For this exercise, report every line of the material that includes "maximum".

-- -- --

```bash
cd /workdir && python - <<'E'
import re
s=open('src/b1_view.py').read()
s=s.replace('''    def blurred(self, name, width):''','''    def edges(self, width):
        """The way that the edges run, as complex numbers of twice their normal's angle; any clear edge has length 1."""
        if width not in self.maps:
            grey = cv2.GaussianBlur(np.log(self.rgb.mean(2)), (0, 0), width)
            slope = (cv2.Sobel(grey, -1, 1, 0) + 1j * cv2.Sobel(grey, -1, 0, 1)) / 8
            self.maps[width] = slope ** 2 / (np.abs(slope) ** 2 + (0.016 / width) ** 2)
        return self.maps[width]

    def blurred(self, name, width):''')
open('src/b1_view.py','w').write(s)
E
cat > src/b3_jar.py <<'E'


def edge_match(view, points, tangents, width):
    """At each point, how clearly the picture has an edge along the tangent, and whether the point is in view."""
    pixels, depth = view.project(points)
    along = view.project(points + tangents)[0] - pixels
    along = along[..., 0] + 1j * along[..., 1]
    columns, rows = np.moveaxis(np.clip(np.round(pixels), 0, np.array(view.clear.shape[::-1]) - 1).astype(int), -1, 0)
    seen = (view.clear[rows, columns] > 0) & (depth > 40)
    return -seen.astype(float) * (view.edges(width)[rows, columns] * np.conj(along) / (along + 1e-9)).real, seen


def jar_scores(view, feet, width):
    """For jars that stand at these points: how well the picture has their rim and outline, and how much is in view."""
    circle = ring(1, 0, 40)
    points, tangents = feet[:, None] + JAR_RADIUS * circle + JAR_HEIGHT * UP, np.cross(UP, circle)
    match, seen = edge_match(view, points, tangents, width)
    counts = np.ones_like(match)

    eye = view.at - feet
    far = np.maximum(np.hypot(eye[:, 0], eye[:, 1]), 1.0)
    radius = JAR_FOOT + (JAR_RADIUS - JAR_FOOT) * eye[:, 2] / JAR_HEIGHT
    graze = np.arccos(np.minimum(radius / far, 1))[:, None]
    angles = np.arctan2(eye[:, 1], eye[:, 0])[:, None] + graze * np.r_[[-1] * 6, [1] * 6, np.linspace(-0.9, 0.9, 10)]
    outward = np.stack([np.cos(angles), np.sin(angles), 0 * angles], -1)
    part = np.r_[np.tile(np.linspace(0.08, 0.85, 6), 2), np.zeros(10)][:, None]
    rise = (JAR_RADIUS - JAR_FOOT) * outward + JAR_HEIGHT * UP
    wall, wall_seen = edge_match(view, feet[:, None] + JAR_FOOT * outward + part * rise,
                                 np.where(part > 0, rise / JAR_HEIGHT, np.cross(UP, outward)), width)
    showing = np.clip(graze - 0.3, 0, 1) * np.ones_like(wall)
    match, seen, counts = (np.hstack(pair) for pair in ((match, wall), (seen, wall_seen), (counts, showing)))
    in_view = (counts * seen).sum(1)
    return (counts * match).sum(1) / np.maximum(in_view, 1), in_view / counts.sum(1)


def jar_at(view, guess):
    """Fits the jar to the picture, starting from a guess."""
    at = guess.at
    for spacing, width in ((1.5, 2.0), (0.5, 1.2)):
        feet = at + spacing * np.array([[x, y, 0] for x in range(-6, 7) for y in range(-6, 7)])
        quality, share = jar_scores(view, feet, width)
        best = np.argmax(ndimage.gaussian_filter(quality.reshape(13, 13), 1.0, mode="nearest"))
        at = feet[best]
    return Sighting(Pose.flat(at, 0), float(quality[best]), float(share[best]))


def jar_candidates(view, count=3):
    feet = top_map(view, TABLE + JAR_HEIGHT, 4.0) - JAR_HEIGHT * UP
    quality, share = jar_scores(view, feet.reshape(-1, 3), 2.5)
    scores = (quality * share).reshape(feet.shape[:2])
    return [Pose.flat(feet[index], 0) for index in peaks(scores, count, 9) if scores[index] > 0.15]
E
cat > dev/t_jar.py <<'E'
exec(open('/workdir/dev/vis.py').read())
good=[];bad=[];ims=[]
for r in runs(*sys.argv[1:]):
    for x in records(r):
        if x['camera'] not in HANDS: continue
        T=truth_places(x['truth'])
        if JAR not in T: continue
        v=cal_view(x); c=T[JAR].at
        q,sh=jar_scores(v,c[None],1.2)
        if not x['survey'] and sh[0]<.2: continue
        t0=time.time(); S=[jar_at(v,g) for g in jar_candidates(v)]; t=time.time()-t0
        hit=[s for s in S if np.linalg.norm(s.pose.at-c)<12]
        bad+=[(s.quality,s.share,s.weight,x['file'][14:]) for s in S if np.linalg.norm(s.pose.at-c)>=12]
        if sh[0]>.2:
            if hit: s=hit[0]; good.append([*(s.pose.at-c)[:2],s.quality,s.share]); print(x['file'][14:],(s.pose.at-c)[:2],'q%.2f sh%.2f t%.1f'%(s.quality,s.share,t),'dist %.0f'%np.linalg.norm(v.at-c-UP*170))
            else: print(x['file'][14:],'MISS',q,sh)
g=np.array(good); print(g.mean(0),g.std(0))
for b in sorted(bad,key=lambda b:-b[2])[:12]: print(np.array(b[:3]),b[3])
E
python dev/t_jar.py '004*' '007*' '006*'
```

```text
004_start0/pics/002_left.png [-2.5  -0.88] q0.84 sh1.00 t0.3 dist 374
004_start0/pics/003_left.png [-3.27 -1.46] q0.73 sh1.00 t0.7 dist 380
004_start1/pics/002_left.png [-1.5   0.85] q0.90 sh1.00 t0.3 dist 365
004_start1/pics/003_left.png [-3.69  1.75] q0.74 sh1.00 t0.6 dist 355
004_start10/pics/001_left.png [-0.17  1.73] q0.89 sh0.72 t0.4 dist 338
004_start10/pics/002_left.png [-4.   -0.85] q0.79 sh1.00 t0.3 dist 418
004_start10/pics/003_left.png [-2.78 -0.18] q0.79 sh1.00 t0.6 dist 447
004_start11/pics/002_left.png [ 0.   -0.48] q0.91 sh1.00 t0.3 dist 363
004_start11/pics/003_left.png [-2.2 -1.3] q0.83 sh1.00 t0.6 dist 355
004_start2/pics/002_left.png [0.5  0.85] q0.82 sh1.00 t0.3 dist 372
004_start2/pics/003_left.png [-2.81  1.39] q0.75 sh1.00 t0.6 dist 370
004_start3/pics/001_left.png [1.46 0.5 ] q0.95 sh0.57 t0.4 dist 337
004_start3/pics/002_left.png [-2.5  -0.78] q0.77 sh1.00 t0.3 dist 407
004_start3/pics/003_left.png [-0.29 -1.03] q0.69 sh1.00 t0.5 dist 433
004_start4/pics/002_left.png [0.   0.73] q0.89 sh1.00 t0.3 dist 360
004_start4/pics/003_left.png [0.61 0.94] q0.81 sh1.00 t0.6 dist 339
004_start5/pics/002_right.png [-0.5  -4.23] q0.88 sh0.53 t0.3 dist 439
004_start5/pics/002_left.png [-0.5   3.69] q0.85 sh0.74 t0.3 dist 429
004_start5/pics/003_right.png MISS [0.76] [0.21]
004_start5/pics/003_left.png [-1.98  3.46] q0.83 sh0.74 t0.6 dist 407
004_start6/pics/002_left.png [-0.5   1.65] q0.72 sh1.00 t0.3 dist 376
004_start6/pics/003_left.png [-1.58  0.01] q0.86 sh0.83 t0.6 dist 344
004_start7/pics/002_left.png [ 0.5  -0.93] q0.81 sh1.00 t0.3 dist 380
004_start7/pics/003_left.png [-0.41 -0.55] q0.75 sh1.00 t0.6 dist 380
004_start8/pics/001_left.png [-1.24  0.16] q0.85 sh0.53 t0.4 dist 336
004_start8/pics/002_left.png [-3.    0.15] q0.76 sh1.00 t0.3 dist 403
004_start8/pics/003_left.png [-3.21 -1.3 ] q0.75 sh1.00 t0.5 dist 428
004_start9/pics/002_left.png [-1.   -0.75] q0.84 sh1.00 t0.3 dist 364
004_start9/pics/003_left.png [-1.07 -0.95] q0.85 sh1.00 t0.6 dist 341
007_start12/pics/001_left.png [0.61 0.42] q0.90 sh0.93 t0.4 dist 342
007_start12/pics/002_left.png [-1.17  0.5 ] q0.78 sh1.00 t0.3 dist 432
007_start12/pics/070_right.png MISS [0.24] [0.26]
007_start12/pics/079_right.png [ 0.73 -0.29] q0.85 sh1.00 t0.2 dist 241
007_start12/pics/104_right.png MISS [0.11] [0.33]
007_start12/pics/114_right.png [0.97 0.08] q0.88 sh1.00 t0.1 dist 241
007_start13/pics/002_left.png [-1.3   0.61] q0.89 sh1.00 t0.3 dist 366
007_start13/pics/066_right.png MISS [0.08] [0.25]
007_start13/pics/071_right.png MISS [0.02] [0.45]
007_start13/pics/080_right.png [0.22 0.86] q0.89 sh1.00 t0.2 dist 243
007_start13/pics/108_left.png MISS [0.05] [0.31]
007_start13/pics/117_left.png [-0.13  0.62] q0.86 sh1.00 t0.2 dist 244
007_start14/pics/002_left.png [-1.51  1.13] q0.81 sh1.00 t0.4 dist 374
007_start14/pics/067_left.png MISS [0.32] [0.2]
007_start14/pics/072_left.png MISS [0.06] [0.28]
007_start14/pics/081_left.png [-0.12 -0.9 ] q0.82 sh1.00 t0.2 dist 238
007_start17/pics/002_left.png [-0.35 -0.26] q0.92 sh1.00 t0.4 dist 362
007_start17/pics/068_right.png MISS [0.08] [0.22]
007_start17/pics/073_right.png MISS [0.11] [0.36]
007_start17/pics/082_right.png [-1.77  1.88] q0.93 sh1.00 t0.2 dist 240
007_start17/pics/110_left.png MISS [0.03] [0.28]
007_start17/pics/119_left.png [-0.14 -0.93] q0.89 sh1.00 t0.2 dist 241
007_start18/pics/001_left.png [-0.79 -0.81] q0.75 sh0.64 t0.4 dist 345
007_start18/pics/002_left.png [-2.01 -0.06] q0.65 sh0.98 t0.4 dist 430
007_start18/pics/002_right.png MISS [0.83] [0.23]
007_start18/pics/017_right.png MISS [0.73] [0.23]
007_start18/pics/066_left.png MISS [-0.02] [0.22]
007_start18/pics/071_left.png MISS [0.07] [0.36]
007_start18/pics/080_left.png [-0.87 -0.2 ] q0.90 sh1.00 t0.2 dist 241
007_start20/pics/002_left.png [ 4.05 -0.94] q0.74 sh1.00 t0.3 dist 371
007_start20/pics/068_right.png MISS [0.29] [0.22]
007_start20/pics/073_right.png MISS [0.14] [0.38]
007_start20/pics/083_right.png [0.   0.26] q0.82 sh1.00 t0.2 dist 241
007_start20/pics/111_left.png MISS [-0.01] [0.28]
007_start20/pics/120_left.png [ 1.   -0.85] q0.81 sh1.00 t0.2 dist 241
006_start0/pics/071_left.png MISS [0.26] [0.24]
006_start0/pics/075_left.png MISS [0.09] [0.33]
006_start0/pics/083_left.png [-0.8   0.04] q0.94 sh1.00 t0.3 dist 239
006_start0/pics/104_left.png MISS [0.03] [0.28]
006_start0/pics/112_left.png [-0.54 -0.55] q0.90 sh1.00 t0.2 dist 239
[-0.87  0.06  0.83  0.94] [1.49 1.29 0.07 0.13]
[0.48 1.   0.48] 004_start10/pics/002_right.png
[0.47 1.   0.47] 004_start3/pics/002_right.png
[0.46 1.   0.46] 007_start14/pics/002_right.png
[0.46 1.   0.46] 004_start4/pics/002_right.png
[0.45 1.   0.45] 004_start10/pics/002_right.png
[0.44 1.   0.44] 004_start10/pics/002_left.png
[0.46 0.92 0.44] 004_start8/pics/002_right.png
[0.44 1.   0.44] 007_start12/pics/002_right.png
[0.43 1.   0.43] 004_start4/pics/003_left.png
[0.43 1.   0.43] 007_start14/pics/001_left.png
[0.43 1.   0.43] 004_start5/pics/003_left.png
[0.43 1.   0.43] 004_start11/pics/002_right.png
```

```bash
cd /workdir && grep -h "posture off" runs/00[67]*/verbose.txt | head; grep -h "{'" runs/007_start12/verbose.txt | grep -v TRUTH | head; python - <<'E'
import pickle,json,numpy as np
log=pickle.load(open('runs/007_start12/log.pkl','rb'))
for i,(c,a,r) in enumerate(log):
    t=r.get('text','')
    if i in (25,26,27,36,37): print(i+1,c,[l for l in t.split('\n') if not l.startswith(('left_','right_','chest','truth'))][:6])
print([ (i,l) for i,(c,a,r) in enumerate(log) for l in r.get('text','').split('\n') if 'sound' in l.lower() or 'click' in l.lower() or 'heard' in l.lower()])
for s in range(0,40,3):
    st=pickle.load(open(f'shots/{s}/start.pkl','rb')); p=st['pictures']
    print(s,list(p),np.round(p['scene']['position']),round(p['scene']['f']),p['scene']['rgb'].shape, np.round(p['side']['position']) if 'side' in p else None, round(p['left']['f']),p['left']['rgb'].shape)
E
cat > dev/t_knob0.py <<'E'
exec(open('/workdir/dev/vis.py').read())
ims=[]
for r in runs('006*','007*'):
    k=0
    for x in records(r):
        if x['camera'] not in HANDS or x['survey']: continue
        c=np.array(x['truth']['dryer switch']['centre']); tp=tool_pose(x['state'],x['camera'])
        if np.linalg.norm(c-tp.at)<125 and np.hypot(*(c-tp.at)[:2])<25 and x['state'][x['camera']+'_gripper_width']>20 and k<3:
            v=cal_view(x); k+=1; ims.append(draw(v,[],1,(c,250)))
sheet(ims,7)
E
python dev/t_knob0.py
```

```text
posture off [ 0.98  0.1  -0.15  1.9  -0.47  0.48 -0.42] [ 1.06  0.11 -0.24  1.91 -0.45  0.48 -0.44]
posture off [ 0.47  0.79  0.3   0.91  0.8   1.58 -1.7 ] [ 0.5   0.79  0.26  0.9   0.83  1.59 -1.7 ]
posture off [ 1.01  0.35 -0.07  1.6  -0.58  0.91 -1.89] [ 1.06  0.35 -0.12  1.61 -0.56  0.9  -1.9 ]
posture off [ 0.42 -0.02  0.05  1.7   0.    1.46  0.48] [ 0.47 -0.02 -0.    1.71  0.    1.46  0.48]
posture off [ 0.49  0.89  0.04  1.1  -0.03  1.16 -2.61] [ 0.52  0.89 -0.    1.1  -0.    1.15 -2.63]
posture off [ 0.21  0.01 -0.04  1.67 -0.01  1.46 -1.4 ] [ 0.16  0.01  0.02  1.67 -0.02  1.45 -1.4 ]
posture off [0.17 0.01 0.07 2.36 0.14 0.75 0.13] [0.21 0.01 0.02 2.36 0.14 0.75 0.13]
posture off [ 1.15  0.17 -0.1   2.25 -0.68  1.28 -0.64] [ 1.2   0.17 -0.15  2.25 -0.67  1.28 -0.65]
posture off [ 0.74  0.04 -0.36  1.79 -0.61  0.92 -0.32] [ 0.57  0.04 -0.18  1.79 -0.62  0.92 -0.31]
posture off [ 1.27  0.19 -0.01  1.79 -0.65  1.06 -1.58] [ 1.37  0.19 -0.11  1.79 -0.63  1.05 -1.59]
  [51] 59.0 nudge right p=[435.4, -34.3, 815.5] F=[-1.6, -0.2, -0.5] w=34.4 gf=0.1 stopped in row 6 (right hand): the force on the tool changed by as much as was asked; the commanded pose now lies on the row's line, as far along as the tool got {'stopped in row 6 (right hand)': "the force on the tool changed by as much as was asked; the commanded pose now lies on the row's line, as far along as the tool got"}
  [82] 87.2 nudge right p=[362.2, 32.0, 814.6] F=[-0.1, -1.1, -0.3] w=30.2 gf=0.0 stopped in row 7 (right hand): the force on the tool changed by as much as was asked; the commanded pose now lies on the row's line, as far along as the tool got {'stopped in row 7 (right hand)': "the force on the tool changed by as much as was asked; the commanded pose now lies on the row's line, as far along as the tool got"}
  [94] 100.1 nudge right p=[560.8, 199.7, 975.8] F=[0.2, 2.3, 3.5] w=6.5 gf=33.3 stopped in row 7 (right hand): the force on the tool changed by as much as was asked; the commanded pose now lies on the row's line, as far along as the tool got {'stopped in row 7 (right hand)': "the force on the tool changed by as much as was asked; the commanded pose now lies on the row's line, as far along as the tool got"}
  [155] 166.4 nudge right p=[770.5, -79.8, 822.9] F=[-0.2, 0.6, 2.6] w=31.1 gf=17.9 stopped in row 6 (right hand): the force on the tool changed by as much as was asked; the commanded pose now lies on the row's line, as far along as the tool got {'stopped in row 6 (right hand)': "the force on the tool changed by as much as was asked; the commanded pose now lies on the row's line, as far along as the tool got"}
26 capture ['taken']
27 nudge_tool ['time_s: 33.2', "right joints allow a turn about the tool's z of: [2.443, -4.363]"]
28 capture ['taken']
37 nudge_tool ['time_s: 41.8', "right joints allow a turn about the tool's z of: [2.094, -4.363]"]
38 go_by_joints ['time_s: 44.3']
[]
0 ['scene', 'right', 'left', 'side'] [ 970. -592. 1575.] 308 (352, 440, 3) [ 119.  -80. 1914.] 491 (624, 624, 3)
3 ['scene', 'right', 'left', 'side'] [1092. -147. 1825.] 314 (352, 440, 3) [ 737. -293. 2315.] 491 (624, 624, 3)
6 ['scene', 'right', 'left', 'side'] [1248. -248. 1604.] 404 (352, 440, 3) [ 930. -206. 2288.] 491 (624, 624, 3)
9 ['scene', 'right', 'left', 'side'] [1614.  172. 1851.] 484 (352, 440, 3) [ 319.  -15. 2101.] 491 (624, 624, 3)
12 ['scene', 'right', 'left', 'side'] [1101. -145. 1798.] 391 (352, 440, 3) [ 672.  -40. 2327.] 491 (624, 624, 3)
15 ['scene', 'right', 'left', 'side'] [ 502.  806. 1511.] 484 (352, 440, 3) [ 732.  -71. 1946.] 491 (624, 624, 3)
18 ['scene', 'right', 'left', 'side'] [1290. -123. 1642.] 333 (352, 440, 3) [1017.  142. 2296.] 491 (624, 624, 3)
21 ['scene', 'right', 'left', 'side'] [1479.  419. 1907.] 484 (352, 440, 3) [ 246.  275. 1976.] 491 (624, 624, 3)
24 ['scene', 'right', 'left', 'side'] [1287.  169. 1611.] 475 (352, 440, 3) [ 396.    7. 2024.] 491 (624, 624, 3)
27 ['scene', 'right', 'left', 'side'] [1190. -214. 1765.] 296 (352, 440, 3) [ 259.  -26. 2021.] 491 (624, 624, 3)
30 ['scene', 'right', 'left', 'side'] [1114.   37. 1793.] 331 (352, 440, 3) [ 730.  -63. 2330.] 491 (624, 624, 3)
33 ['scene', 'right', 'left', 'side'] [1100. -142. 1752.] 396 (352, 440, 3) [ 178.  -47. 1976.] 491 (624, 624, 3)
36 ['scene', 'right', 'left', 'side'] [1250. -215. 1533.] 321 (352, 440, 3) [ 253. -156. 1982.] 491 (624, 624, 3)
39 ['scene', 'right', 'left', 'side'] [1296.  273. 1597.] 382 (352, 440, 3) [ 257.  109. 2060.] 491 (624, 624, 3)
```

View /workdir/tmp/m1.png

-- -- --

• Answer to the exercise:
    far = np.maximum(np.hypot(eye[:, 0], eye[:, 1]), 1.0)
    return (counts * match).sum(1) / np.maximum(in_view, 1), in_view / counts.sum(1)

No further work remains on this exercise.